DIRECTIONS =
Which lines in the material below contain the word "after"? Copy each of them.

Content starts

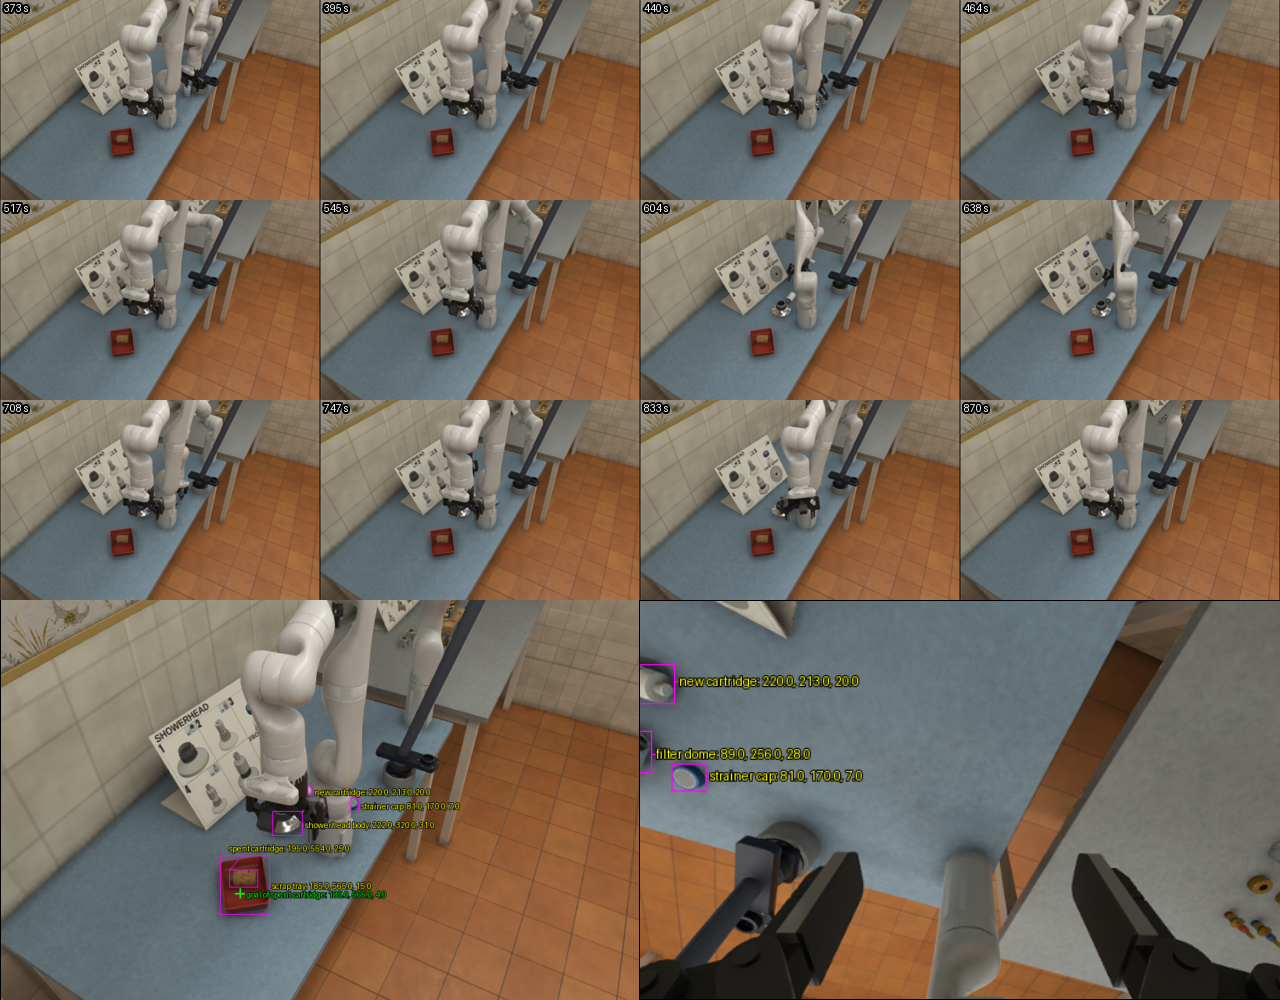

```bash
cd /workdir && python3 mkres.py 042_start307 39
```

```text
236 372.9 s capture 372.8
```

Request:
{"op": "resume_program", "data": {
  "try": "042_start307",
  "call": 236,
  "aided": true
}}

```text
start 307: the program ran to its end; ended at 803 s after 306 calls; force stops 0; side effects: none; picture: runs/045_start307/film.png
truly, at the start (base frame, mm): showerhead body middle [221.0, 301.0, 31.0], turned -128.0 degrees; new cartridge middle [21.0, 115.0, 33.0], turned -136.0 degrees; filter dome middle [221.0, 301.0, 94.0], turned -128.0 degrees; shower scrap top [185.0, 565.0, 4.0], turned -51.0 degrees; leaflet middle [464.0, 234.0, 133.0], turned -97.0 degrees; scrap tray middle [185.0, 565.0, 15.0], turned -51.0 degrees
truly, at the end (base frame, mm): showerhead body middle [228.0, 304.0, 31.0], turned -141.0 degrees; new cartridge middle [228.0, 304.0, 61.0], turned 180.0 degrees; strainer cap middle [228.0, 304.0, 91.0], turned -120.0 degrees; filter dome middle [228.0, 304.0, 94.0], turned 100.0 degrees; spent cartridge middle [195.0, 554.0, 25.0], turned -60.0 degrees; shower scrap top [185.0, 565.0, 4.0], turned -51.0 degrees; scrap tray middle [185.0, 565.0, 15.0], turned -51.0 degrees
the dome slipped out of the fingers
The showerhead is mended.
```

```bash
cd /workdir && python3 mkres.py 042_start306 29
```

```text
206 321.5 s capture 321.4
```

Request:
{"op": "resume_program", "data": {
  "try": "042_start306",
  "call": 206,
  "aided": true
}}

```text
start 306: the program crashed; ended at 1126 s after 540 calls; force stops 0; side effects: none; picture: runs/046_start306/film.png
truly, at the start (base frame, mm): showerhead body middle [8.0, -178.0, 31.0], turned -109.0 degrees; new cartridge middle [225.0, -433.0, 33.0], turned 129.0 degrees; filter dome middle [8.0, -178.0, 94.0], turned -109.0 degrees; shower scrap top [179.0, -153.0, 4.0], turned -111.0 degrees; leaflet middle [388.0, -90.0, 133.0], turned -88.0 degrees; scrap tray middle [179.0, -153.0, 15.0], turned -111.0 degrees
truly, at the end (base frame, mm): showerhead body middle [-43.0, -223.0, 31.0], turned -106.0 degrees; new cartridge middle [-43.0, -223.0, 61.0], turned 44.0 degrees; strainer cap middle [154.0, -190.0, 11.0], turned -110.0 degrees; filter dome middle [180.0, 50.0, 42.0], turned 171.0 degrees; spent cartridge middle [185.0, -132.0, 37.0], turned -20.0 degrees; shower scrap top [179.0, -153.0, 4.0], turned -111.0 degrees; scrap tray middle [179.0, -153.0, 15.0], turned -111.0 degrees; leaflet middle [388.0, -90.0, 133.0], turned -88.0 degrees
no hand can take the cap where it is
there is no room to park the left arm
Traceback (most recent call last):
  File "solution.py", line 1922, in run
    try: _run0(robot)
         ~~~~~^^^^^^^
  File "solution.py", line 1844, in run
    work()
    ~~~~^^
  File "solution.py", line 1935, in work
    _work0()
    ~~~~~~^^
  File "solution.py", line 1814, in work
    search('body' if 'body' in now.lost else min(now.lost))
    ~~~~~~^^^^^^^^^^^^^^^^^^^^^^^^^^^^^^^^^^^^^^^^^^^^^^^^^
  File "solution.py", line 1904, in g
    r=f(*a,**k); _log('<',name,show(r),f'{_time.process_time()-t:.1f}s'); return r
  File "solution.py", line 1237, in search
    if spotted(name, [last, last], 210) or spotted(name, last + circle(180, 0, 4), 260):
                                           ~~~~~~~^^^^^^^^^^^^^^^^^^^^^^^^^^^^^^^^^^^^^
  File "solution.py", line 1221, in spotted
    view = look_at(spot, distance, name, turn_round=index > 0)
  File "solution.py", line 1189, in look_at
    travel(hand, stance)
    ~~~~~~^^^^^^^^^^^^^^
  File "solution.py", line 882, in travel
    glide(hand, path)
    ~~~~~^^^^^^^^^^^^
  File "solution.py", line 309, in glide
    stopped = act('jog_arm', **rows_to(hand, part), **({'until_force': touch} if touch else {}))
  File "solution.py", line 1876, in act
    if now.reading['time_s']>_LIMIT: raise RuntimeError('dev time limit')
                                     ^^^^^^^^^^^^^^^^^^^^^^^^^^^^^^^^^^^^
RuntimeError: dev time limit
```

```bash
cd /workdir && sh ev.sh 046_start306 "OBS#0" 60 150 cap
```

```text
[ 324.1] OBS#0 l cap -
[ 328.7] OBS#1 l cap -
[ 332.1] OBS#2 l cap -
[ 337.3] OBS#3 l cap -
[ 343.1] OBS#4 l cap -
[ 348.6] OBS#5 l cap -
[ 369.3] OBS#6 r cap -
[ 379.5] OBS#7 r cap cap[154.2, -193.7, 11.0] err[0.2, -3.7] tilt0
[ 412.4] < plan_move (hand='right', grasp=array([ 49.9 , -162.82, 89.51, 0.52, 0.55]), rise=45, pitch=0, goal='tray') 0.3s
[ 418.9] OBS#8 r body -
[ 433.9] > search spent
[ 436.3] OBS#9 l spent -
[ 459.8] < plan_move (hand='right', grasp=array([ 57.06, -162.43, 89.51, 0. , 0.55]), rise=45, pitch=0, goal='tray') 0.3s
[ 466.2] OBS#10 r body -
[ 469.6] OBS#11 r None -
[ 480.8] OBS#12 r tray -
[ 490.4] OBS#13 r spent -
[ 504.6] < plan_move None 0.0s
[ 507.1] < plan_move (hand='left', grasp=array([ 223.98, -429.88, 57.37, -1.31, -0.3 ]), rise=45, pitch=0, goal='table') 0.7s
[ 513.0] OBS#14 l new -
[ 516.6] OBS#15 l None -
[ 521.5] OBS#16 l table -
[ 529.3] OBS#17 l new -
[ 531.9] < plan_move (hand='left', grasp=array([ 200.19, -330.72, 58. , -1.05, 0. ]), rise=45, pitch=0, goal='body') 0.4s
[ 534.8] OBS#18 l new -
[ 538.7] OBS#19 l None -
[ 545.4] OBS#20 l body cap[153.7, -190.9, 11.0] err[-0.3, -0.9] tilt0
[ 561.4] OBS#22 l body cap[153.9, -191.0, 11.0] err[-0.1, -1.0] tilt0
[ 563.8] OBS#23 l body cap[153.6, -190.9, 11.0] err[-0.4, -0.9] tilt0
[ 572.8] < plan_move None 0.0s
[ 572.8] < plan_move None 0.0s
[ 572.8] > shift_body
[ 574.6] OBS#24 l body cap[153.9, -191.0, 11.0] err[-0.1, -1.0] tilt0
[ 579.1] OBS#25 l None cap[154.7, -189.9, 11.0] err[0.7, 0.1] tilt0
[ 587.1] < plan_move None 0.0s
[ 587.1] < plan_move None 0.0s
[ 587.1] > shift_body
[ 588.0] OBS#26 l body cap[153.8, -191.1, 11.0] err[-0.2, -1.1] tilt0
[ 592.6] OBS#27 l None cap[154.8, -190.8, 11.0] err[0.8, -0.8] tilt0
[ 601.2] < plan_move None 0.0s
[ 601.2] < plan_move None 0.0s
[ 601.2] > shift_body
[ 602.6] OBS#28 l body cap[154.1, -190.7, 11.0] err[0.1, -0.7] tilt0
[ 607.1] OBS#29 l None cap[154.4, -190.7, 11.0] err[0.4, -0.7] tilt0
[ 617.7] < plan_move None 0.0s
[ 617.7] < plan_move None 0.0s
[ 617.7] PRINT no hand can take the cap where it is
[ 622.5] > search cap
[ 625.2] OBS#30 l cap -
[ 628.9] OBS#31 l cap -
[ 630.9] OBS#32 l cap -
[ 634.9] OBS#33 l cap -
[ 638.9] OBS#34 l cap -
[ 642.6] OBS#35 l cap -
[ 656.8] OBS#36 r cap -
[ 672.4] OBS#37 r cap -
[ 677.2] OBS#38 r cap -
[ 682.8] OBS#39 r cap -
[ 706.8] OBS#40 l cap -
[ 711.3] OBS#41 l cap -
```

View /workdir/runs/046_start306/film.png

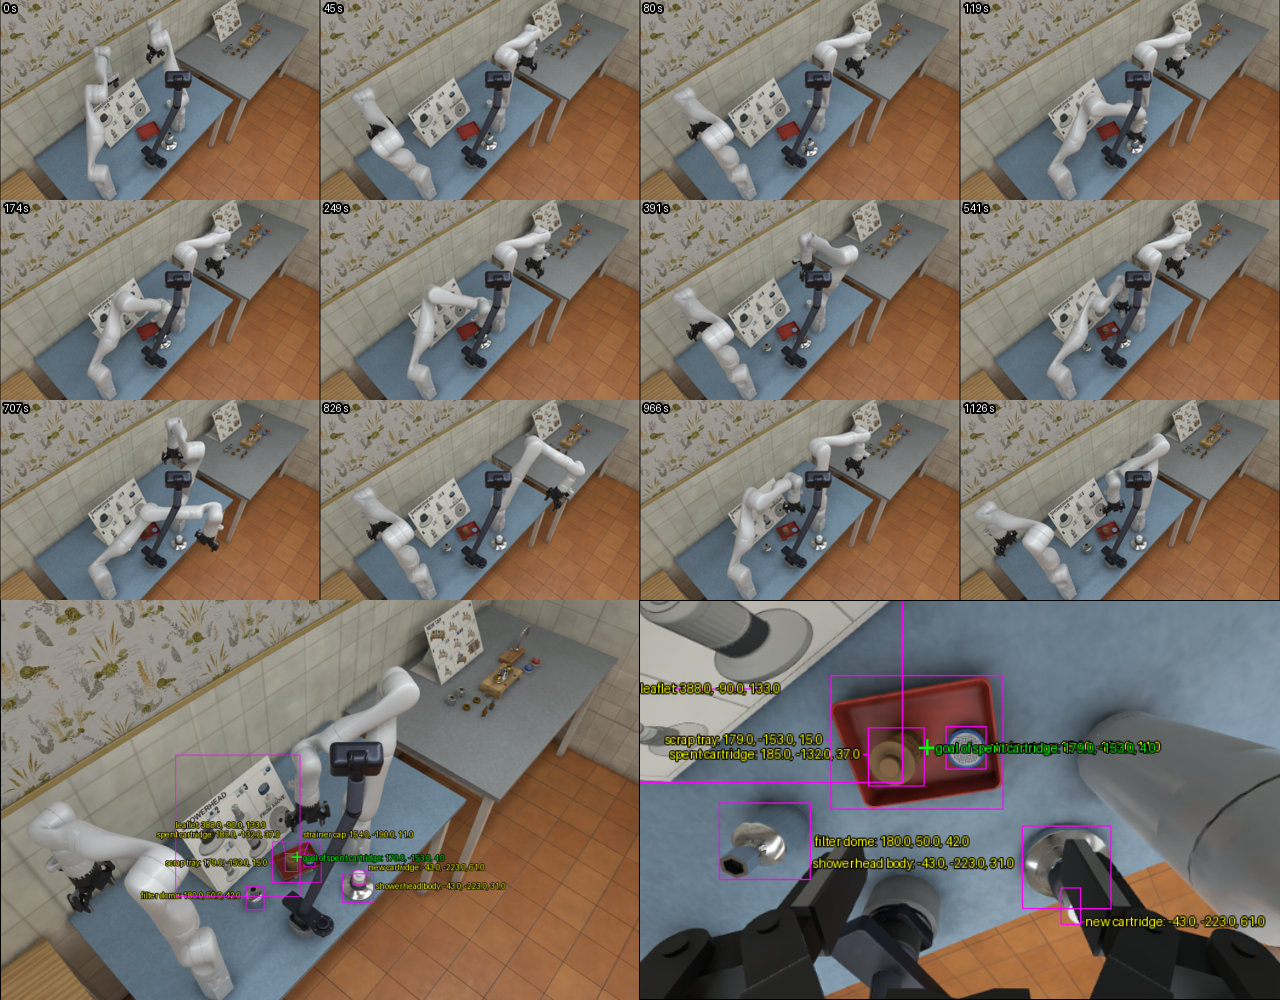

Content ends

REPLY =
start 307: the program ran to its end; ended at 803 s after 306 calls; force stops 0; side effects: none; picture: runs/045_start307/film.png
start 306: the program crashed; ended at 1126 s after 540 calls; force stops 0; side effects: none; picture: runs/046_start306/film.png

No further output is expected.